Quebec History Marianopolis College


Date Published:
September 2009

Documents de l’histoire du Québec / Quebec History Documents

 

Quebec and Confederation

 

The Scheme of Confederation

[1864]

 

We said yesterday that we did not see, in the scheme of Union prepared by the Conference, the faults and the germs of future trouble which would have existed in a Union on the plan of the United States. There is good cause for the distinction which we drew, as we believe a brief explanation will show.

For this purpose we desire first to call the attention of our readers to the position of the two races in Lower Canada. In some degree our arguments apply to the people of all the colonies, but our own is the strongest example. The French Canadians view with a very natural distrust their absorption into a state nearly two-thirds Protestant, and much more than two-thirds speaking the English tongue. The British Canadians have feared, not with less show of reason, the confiding to a Lower Canada local legislature, made up of four-fifths French Canadians – interests of theirs which they regard as of great importance. Our statesmen were forced to set to work to reconcile these conflicting views and furnish to each section of the population grounds of confidence in protection from hostile legislation. It was very well of Sir Richard Macdonnell to deprecate a union full of checks and guarantees bred of distrust, and to urge us to mutual confidence. It was very genial and pleasant in an after-dinner speech, but not exactly statesmanship! The British people are very loyal to the Crown, but their Constitution is one of jealous checks and guarantees against regal power. A young lady may love her intended never so much and be ready to trust him in all things, yet her papa or guardian, however, willingly assenting to the match, looks not the less sharply after the marriage settlements. Mutual confidence and esteem are good things, but prudence and forethought are also very good things.

The French Canadians have professed a fear for their religion; for their language; for their institutions – by which, we suppose, they mean their civil law, now shortly to be embodied in a code. Their religion is protected by treaty. It never could be successfully assailed while the Sovereign of Great Britain is recognized as our supreme authority. That is solemnly done in the proposed Constitutional Act. It will be in less danger from the new Parliament, which clearly renounces all right to touch it, than from a continuance of the present Canadian Union with increased representation to the Western section, a change which has now become inevitable.

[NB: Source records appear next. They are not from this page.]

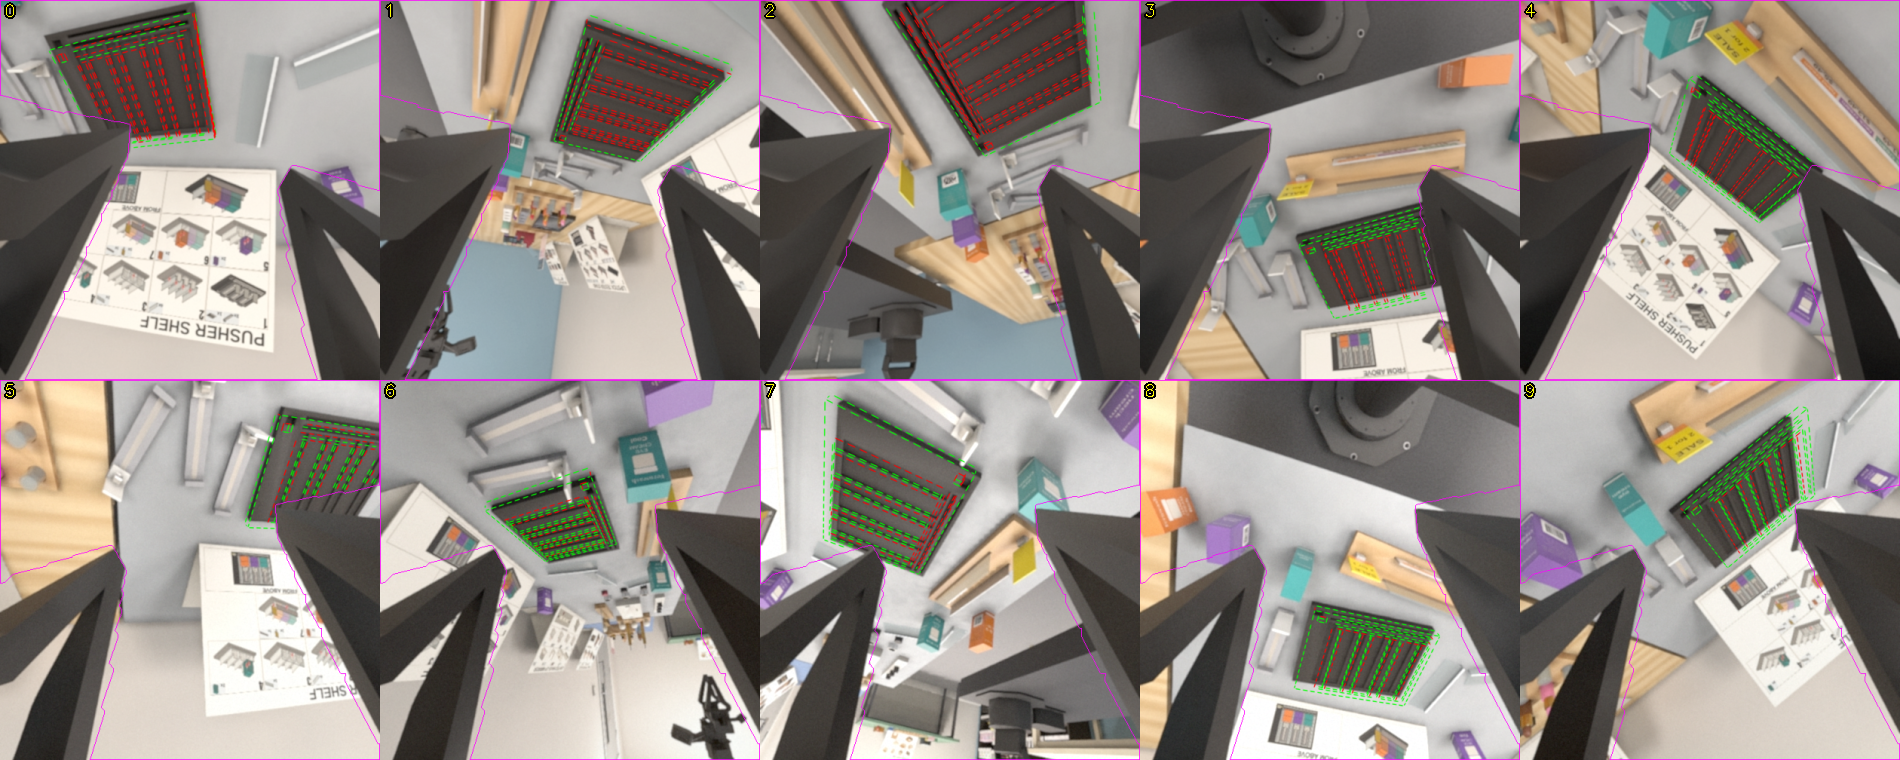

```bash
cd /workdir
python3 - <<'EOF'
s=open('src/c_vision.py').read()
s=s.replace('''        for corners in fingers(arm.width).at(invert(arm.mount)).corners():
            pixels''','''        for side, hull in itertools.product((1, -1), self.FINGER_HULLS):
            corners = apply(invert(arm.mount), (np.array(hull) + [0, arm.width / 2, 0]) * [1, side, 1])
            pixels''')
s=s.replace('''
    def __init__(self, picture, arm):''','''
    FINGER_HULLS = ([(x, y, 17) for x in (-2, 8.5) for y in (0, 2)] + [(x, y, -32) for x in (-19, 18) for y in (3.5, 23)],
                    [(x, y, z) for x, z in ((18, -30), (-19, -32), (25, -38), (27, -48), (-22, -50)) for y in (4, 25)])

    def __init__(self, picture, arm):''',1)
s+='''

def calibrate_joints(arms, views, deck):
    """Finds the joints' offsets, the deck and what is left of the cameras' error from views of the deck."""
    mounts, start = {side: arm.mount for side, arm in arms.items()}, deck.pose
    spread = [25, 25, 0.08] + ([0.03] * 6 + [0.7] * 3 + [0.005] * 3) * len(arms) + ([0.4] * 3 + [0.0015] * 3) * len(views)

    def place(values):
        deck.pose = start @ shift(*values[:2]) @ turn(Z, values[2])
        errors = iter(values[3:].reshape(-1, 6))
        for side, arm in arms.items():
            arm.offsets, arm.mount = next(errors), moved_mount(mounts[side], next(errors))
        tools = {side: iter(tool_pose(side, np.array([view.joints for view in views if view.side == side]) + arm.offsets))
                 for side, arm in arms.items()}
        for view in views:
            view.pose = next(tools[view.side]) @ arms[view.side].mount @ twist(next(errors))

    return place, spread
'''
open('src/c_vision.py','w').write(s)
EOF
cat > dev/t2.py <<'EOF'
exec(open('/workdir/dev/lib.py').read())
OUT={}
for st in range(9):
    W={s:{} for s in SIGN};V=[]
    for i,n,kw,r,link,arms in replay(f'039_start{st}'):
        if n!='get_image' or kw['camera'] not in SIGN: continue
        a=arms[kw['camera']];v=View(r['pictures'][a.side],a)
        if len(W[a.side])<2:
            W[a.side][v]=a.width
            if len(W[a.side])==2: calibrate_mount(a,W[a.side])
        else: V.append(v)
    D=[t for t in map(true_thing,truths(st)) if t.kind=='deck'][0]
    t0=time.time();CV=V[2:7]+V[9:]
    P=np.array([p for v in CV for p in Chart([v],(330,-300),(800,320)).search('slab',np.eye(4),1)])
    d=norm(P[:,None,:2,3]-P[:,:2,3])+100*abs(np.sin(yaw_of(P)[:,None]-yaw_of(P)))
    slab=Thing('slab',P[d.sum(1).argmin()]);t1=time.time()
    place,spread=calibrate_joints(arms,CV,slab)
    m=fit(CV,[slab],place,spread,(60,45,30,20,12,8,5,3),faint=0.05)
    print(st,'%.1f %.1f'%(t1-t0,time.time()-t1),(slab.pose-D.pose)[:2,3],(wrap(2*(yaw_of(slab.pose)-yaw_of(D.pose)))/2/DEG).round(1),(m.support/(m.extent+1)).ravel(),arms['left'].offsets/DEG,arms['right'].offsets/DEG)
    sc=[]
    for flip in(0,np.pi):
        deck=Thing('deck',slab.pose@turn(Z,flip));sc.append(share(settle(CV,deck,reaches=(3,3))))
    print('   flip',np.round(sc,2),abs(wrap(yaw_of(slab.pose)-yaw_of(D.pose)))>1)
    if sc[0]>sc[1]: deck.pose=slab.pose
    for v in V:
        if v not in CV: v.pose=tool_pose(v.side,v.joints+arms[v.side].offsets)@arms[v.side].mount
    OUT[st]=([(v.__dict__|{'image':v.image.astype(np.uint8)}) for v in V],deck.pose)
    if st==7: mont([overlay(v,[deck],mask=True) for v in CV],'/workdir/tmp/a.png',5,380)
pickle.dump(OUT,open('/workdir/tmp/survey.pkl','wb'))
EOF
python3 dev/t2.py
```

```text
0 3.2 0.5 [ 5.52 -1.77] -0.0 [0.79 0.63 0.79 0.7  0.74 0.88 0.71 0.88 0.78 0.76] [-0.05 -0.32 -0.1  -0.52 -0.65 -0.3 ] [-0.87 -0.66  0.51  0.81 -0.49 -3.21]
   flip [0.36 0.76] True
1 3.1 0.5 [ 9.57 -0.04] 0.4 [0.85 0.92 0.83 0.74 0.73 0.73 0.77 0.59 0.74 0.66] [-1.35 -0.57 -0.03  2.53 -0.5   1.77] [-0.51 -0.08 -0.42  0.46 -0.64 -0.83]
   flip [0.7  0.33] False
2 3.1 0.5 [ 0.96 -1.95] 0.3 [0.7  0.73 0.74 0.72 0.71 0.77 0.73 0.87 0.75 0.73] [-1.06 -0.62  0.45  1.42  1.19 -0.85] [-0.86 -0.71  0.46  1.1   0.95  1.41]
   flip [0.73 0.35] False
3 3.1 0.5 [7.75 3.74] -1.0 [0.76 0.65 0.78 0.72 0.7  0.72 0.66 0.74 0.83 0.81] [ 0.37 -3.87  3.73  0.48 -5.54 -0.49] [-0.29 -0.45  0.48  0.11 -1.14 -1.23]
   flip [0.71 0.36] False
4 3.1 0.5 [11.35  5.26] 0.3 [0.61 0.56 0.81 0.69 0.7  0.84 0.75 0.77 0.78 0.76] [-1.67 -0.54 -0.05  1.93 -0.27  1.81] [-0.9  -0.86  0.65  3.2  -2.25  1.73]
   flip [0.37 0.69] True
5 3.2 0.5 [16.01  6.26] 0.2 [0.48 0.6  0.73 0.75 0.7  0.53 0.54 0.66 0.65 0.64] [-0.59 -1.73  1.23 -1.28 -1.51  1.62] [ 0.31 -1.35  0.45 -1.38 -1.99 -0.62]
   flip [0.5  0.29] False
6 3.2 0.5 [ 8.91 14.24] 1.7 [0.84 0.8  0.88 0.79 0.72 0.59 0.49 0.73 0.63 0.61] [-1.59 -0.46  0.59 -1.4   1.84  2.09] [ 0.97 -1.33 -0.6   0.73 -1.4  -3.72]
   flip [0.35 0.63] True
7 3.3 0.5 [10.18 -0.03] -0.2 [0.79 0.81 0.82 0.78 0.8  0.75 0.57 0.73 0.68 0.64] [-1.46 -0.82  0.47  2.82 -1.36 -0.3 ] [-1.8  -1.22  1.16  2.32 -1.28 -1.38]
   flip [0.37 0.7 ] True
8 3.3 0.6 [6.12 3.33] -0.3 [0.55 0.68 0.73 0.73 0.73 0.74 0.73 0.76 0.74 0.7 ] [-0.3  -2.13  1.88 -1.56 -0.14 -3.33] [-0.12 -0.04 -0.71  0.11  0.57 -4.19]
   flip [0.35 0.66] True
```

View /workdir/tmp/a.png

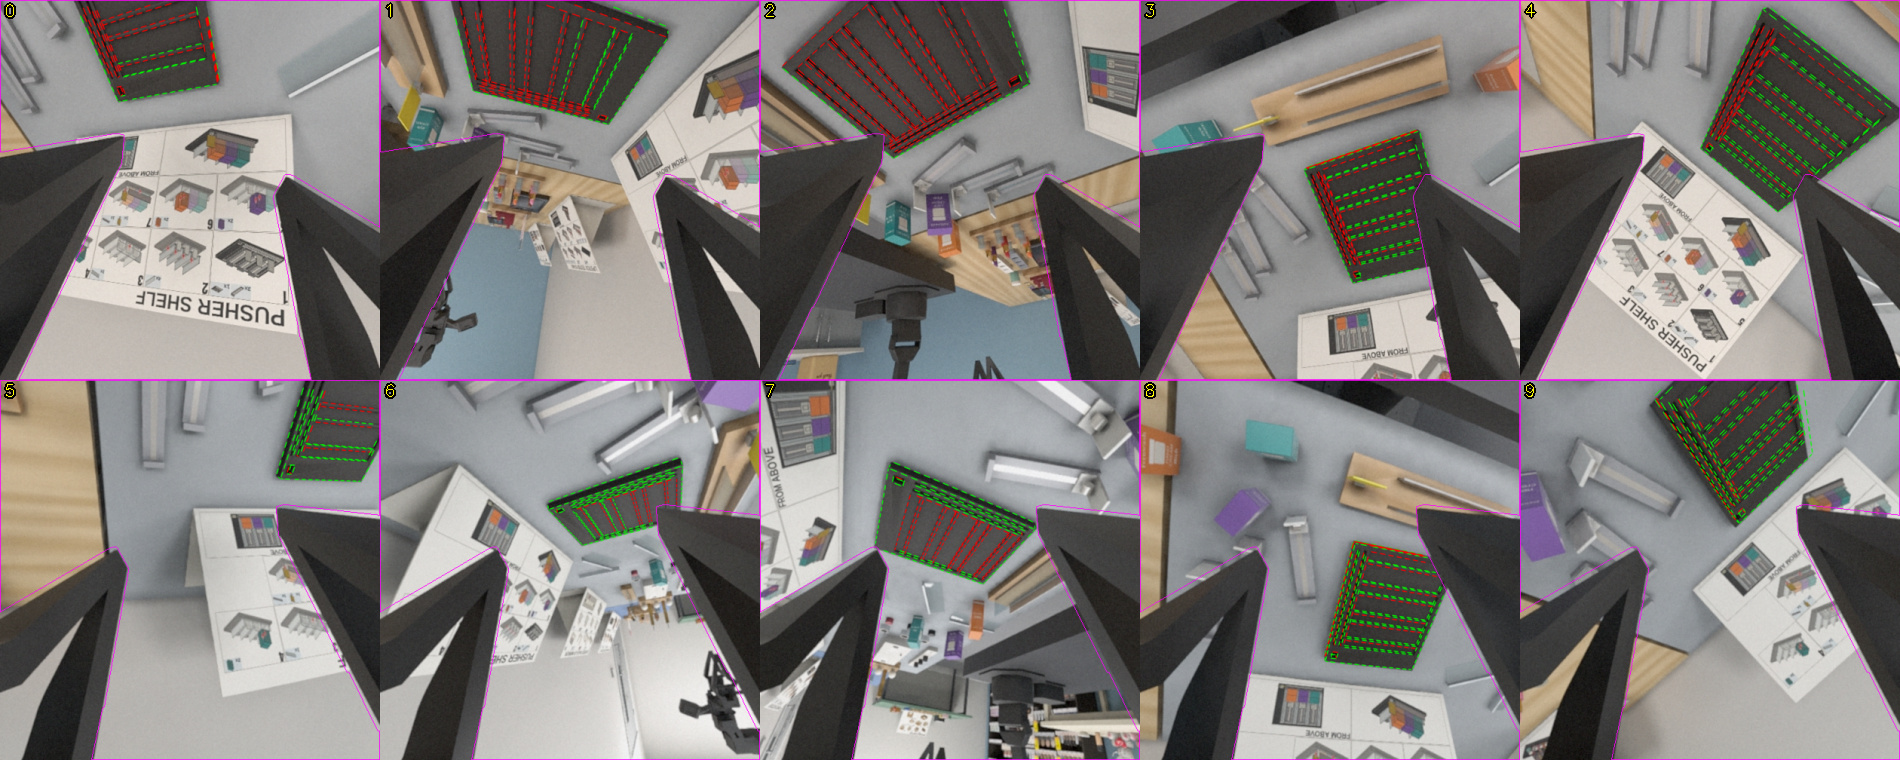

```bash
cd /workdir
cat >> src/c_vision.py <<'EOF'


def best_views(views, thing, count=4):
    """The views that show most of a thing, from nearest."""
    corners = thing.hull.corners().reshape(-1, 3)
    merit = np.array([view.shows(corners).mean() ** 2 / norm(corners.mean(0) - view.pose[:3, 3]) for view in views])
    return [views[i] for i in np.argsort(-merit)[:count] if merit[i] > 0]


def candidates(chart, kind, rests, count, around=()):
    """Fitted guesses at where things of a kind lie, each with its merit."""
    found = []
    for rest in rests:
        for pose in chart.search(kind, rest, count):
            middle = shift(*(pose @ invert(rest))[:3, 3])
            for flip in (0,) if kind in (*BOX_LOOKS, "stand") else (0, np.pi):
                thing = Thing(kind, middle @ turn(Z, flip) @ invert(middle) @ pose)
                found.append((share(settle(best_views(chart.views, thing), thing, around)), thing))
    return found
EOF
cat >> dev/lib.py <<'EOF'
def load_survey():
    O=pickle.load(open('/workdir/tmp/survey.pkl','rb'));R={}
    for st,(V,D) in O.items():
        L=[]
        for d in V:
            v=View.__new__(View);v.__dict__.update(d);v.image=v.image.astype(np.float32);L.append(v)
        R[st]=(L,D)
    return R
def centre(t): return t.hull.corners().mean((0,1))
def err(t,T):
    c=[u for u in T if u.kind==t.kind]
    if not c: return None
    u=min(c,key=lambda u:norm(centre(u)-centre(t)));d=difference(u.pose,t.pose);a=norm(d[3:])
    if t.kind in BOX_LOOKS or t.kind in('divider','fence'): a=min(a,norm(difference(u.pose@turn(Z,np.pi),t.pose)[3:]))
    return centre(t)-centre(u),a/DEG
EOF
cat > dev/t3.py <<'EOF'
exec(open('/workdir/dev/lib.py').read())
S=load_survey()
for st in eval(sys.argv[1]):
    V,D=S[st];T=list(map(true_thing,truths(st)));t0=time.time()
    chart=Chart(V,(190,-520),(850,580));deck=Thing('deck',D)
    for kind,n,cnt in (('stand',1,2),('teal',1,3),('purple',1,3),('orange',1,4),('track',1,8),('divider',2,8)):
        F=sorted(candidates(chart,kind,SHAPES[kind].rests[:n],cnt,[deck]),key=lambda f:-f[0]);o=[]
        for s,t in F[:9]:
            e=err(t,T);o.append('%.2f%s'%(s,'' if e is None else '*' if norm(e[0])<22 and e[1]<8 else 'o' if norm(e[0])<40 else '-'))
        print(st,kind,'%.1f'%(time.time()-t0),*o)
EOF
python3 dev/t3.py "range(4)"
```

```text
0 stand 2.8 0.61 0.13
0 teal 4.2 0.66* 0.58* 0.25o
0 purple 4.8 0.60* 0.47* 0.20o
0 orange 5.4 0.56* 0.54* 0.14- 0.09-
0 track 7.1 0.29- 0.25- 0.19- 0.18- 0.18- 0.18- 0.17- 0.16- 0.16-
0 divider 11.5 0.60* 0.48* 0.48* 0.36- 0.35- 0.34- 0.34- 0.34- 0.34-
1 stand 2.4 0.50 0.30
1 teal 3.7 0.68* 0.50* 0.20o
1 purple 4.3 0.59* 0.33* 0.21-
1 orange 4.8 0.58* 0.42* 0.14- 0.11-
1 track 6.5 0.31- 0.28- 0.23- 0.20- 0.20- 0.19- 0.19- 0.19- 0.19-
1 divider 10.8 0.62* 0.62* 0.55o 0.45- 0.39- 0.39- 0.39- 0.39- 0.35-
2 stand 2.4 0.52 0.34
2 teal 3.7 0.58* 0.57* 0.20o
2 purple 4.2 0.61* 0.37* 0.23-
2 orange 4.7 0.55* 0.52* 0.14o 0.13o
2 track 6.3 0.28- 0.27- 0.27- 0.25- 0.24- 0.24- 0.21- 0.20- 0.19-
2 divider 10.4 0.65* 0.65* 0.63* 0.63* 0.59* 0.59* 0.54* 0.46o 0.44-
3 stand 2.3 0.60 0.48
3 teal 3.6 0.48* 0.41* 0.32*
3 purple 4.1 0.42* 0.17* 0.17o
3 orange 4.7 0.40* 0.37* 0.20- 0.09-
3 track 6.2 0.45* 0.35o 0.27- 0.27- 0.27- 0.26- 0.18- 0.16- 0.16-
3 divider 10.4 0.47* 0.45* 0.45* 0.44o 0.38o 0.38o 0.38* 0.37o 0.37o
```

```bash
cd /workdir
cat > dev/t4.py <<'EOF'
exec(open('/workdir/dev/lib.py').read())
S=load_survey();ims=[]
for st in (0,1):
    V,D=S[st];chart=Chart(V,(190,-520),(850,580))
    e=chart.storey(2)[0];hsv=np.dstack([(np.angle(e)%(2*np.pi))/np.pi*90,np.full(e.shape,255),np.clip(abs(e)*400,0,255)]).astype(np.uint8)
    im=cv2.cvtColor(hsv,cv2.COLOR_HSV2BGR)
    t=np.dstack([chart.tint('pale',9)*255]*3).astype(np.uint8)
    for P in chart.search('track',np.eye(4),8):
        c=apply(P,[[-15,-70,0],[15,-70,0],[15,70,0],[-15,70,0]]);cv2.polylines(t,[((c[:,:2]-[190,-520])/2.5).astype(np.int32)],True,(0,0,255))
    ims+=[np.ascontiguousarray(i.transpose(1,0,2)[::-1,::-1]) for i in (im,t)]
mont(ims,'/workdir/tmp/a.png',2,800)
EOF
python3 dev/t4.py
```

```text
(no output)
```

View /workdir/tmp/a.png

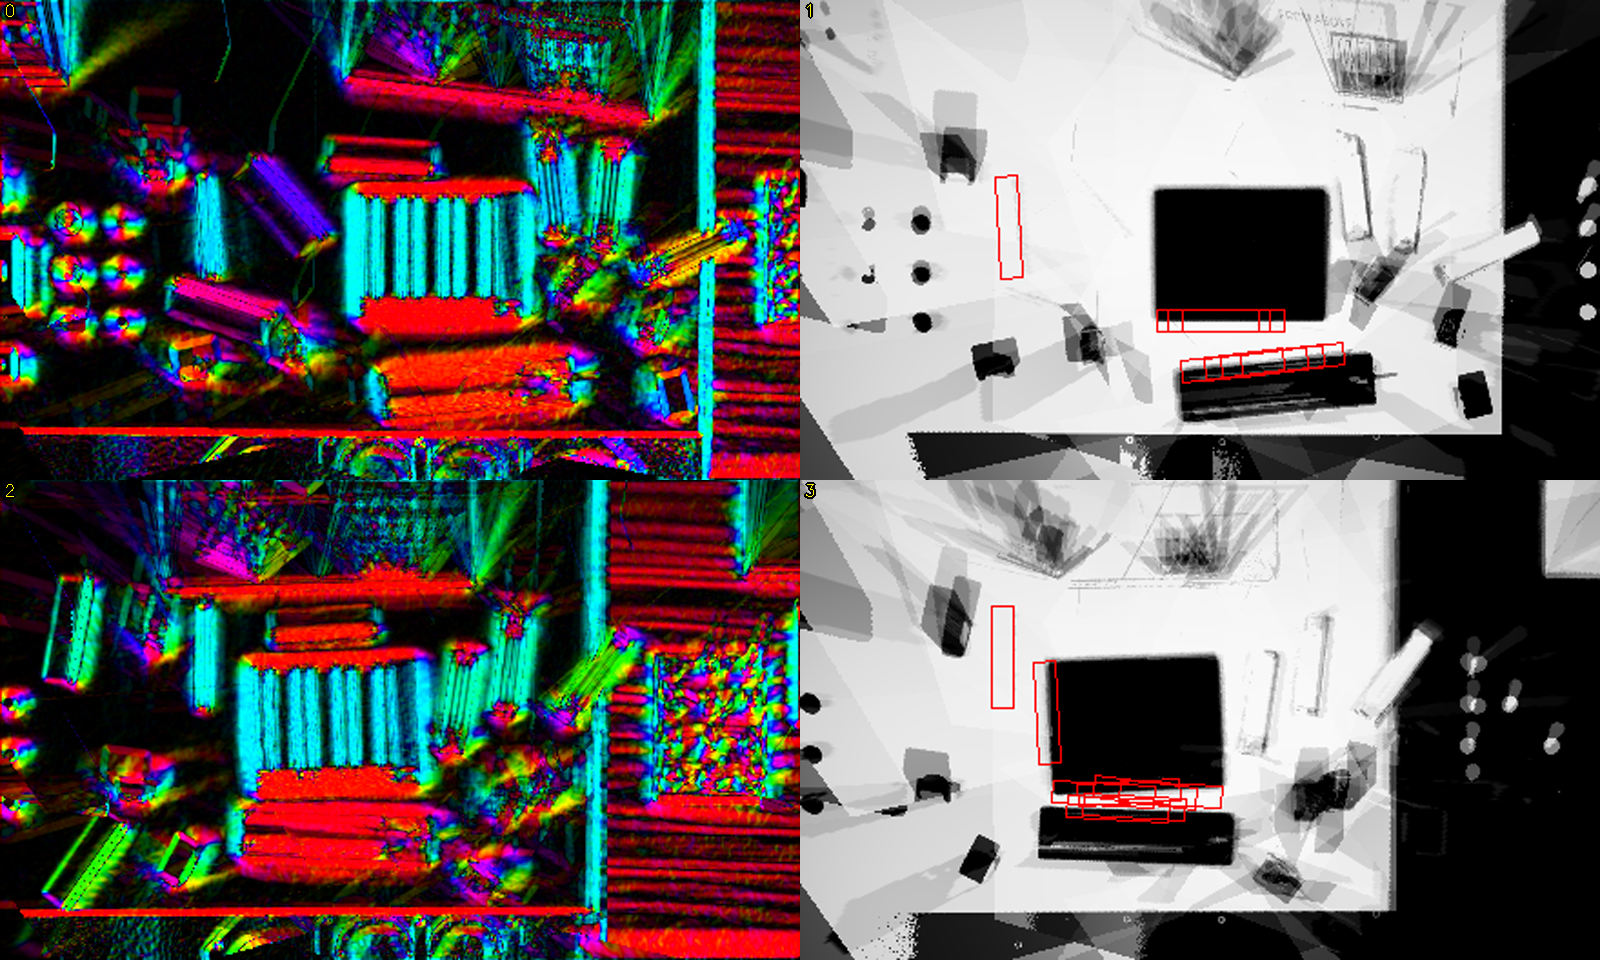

The use of their language in the general Parliament and in Lower Canada is guaranteed to them by the scheme drafted by the Conference. Their local institutions, shared in common with us, are to be protected by a legal legislature and local judiciary vested with full powers for that purpose. Whence then and to what interest can they look for danger? It is the mere chimera of zealots or the distempered fancy of boys that breeds any terror among the French Canadian people. Some cunning men feign a fear they do not feel (?) in order to breed distrust and hinder this scheme, because it is at once Ministerial and anti-annexationist.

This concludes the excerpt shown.